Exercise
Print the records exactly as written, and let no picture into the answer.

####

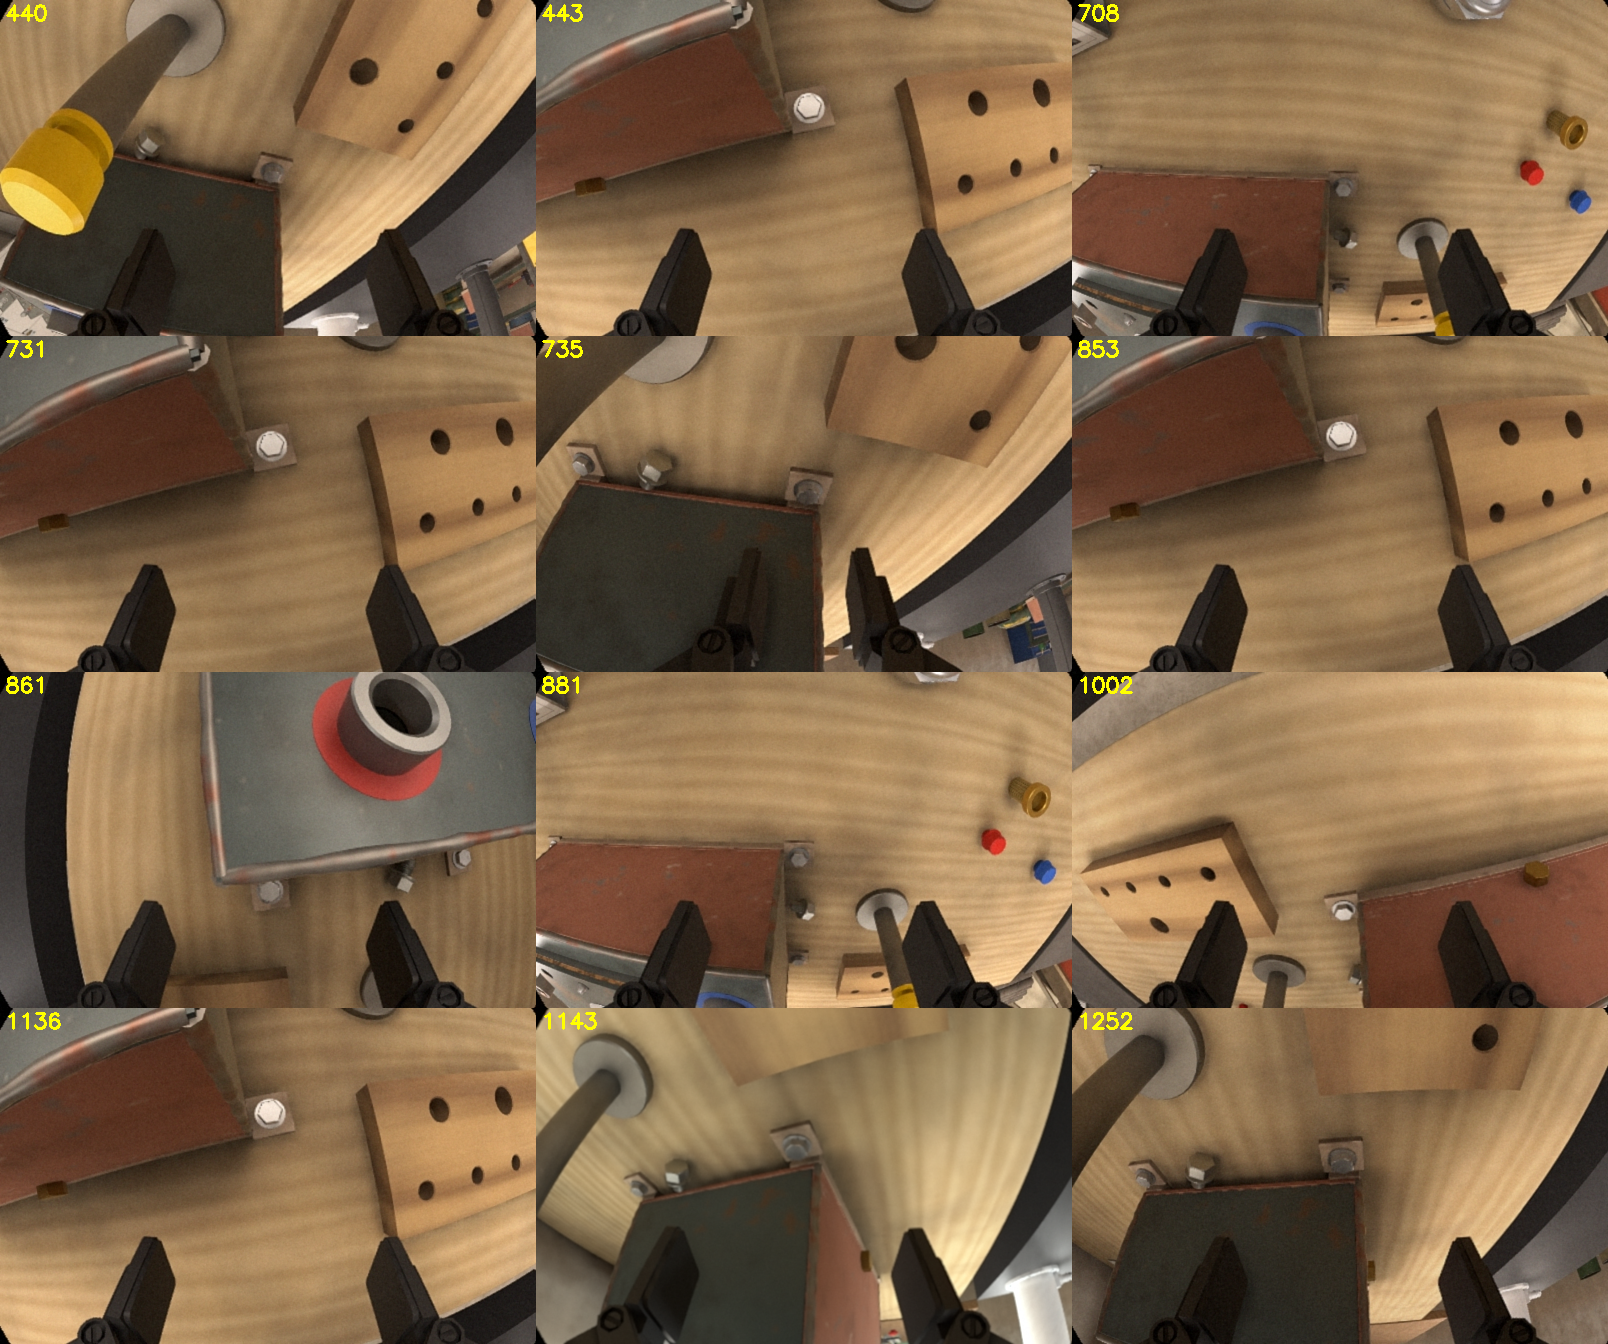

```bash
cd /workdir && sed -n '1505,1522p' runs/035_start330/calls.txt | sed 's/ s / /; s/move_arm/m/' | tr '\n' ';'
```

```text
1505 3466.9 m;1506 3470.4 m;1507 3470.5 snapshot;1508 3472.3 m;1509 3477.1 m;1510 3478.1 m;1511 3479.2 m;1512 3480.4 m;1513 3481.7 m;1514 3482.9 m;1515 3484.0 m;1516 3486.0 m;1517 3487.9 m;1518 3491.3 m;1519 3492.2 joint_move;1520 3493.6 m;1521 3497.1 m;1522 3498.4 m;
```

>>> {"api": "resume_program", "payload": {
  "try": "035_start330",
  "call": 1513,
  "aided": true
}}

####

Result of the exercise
```bash
cd /workdir && sed -n '1505,1522p' runs/035_start330/calls.txt | sed 's/ s / /; s/move_arm/m/' | tr '\n' ';'
```

```text
1505 3466.9 m;1506 3470.4 m;1507 3470.5 snapshot;1508 3472.3 m;1509 3477.1 m;1510 3478.1 m;1511 3479.2 m;1512 3480.4 m;1513 3481.7 m;1514 3482.9 m;1515 3484.0 m;1516 3486.0 m;1517 3487.9 m;1518 3491.3 m;1519 3492.2 joint_move;1520 3493.6 m;1521 3497.1 m;1522 3498.4 m;
```

>>> {"api": "resume_program", "payload": {
  "try": "035_start330",
  "call": 1513,
  "aided": true
}}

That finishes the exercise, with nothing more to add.